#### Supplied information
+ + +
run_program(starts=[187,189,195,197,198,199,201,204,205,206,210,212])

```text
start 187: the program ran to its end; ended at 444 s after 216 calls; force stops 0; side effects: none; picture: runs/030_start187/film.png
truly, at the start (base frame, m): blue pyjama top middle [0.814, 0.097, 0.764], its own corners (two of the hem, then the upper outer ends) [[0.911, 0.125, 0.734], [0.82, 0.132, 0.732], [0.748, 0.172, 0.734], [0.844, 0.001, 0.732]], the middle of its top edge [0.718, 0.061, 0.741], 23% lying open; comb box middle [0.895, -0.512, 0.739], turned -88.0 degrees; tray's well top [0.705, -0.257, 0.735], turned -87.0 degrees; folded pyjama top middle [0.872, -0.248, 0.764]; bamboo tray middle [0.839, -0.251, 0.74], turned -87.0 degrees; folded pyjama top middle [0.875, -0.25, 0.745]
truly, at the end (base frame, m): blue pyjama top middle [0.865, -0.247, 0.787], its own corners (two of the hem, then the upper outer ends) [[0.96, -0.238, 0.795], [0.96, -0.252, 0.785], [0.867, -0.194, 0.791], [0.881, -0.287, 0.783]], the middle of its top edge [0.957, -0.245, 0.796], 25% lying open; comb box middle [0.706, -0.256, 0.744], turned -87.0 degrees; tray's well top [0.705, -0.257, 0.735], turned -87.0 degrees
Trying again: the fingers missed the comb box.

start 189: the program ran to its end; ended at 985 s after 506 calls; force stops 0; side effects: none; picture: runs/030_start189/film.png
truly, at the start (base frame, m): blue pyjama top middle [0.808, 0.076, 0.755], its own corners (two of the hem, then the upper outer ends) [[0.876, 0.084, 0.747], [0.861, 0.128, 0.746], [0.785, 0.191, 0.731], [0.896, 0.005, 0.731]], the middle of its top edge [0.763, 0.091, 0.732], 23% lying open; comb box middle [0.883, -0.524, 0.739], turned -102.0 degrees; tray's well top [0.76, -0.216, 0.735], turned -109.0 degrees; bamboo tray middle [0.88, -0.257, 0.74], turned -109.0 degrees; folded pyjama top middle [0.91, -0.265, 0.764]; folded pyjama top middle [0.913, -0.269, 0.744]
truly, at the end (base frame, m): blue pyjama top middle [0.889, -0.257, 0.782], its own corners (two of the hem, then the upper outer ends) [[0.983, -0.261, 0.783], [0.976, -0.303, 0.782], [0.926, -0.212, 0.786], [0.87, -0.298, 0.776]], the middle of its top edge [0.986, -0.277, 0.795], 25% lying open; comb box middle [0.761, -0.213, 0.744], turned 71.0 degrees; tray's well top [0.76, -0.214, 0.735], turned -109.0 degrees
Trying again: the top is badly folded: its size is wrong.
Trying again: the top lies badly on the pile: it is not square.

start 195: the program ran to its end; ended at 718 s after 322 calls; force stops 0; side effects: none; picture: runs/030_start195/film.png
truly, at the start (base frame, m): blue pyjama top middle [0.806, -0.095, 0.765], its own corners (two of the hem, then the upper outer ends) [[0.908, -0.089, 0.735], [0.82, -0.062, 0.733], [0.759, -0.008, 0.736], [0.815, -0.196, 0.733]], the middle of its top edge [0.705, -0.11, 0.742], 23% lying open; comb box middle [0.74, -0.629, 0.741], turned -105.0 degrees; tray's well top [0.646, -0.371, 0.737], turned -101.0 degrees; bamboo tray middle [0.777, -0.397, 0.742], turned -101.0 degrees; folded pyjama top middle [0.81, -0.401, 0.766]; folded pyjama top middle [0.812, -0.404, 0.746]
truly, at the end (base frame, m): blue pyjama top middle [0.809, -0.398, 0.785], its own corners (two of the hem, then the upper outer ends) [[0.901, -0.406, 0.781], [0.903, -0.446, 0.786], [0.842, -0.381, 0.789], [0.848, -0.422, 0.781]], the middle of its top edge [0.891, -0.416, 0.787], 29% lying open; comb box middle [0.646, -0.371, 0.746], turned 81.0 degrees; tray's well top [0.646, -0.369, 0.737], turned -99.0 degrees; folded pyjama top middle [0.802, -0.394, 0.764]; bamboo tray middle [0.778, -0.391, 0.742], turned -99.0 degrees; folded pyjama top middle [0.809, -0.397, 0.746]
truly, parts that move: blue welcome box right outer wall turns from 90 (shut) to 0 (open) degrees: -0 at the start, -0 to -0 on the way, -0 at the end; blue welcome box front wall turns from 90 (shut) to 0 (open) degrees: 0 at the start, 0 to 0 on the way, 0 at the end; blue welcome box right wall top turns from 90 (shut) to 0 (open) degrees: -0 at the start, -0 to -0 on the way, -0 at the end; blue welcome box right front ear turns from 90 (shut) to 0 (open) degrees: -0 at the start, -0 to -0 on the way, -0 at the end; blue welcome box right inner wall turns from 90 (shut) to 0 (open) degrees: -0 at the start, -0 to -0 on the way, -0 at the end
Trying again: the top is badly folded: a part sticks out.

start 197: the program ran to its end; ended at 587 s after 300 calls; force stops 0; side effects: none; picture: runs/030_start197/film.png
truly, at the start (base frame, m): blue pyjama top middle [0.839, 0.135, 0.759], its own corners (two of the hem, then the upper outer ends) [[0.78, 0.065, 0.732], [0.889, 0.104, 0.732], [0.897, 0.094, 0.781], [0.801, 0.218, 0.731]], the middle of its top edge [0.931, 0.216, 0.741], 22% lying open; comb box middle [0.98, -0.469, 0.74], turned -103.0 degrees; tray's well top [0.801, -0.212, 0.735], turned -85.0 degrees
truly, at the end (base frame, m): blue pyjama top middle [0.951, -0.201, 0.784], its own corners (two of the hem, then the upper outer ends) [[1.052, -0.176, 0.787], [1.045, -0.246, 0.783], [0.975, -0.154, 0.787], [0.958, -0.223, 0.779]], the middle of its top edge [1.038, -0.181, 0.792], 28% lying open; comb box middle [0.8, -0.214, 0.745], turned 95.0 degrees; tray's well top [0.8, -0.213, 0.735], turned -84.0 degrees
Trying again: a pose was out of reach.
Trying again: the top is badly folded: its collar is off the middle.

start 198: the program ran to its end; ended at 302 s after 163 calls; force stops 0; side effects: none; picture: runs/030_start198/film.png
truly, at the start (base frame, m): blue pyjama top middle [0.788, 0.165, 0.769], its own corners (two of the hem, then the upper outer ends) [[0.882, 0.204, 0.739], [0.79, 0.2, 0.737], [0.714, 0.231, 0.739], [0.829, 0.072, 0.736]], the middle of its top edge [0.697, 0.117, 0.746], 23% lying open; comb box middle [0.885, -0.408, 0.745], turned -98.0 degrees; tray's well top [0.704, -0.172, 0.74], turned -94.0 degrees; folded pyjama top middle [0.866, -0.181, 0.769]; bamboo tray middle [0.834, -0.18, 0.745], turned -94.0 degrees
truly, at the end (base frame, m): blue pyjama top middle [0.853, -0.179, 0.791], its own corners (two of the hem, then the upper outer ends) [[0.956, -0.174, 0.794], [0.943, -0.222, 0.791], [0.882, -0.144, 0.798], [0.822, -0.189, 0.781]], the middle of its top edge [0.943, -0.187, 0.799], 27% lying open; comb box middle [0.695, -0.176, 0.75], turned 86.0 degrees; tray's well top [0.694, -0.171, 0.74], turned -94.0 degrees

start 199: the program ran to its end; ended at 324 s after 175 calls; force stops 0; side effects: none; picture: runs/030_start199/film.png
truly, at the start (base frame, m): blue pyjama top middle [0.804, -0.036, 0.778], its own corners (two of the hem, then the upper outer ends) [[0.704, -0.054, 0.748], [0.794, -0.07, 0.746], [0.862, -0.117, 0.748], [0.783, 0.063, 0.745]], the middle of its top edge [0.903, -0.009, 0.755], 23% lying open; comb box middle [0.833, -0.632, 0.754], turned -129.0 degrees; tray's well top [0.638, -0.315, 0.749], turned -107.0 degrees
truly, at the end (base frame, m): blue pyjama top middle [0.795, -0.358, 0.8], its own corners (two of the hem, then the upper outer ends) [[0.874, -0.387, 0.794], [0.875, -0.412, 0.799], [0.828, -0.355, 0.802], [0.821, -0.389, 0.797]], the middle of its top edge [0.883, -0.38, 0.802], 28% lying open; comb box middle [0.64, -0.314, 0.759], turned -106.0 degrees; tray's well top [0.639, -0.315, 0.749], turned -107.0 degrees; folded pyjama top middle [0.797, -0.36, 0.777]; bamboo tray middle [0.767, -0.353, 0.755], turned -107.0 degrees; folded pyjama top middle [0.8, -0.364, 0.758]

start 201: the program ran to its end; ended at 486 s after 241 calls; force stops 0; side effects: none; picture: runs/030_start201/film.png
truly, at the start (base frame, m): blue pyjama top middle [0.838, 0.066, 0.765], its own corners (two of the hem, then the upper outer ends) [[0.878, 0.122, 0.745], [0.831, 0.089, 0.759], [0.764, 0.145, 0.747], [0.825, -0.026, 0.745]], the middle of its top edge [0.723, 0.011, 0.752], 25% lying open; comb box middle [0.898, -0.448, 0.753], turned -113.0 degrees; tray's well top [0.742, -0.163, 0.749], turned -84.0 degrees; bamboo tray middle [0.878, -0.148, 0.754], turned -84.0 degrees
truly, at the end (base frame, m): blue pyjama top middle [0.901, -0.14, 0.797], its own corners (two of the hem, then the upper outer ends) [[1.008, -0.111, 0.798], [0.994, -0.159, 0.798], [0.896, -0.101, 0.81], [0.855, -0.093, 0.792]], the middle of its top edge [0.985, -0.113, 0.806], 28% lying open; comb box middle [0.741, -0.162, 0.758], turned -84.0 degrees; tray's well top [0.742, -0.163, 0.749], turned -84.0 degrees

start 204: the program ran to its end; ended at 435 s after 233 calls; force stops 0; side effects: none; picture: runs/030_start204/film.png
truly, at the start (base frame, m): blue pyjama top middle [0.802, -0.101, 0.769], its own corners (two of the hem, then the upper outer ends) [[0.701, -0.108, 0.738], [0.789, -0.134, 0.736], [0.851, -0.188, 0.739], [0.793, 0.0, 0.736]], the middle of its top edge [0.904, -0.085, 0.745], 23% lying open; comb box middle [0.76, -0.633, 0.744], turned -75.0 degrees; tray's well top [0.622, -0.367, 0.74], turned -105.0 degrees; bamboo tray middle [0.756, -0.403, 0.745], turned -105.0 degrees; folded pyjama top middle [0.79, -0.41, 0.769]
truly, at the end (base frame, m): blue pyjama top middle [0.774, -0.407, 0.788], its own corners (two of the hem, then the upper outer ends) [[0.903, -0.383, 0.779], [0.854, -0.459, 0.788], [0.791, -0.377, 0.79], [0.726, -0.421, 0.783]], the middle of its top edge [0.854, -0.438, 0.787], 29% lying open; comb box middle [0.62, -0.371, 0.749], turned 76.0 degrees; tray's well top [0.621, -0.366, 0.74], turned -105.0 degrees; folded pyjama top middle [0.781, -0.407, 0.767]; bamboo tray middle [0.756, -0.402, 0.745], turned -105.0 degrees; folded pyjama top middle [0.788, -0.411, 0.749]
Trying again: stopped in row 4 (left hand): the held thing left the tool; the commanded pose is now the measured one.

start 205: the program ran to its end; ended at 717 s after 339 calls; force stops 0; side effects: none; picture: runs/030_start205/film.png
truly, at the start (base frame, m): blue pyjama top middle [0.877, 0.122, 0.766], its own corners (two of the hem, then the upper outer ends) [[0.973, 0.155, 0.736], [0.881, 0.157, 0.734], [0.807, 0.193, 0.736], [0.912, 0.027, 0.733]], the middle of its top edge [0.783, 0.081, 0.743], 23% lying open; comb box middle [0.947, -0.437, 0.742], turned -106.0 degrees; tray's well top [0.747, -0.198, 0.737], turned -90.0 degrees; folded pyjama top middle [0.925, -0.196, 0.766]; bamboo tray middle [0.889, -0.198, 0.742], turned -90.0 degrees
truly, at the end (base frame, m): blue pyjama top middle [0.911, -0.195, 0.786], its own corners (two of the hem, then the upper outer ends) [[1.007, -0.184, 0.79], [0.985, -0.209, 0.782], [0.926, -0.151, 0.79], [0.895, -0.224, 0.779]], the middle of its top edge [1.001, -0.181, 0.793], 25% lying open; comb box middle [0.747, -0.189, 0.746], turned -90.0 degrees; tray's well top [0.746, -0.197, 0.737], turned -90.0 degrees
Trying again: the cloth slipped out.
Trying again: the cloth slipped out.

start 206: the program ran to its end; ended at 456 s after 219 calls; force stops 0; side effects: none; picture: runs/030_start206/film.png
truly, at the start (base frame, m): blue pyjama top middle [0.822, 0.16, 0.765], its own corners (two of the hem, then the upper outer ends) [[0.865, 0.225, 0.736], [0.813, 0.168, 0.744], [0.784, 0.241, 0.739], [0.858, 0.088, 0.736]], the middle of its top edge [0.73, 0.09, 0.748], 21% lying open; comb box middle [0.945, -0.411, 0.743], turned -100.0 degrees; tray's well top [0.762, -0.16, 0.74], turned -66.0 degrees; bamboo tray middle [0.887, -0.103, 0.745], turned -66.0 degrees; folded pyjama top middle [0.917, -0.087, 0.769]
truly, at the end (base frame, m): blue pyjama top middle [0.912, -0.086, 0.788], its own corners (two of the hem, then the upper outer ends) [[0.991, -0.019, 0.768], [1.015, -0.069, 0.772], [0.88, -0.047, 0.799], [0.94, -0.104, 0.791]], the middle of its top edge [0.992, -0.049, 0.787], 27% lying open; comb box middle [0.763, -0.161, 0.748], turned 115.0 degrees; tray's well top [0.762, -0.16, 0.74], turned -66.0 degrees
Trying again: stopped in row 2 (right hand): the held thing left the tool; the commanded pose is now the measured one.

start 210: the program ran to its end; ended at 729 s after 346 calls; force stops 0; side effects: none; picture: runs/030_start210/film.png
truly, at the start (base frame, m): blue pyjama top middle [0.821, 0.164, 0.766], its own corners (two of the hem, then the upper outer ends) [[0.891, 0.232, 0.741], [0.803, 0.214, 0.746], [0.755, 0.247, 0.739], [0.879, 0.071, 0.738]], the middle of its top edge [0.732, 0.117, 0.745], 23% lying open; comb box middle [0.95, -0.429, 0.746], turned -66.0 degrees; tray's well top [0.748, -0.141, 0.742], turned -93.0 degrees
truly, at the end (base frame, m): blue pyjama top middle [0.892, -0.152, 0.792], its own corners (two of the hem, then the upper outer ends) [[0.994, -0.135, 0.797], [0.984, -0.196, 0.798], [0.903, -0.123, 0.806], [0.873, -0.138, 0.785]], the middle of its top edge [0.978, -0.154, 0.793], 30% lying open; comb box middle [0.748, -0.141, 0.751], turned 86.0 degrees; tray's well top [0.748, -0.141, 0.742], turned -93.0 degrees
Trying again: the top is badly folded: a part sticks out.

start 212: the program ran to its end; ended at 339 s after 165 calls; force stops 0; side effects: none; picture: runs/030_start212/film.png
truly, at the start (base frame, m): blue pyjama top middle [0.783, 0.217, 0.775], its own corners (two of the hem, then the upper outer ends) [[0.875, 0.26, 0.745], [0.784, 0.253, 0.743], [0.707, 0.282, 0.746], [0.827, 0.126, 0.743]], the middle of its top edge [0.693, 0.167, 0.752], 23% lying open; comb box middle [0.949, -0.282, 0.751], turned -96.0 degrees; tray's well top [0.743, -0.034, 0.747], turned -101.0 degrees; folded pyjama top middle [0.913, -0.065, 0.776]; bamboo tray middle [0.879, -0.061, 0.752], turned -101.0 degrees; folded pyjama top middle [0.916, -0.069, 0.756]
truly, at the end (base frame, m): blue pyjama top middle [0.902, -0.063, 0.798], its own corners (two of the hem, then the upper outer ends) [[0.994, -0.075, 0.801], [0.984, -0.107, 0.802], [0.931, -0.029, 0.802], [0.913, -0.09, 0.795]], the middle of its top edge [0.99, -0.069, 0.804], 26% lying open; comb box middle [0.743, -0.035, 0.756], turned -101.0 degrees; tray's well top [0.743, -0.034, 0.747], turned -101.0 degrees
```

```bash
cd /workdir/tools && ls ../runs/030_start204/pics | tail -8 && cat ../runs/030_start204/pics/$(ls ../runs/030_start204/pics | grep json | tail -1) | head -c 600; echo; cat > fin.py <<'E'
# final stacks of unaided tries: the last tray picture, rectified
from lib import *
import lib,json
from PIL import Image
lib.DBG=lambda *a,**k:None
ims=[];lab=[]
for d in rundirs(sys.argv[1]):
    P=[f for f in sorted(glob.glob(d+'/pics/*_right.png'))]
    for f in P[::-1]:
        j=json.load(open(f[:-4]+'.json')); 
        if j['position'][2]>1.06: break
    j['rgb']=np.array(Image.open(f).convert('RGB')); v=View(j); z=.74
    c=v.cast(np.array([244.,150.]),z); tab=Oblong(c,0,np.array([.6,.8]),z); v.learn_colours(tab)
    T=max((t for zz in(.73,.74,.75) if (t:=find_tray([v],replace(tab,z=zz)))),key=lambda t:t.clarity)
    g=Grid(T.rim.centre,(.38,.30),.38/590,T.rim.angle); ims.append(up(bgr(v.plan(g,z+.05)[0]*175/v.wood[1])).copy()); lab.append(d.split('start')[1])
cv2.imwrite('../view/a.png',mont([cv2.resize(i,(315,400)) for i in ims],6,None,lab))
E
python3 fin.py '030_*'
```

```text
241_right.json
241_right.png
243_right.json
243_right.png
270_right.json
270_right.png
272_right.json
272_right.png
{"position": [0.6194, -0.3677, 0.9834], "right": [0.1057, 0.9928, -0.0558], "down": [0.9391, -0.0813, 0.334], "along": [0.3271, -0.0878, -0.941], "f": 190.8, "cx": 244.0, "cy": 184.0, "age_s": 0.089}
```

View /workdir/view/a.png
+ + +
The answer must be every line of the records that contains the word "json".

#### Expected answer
cd /workdir/tools && ls ../runs/030_start204/pics | tail -8 && cat ../runs/030_start204/pics/$(ls ../runs/030_start204/pics | grep json | tail -1) | head -c 600; echo; cat > fin.py <<'E'
import lib,json
        j=json.load(open(f[:-4]+'.json')); 
241_right.json
243_right.json
270_right.json
272_right.json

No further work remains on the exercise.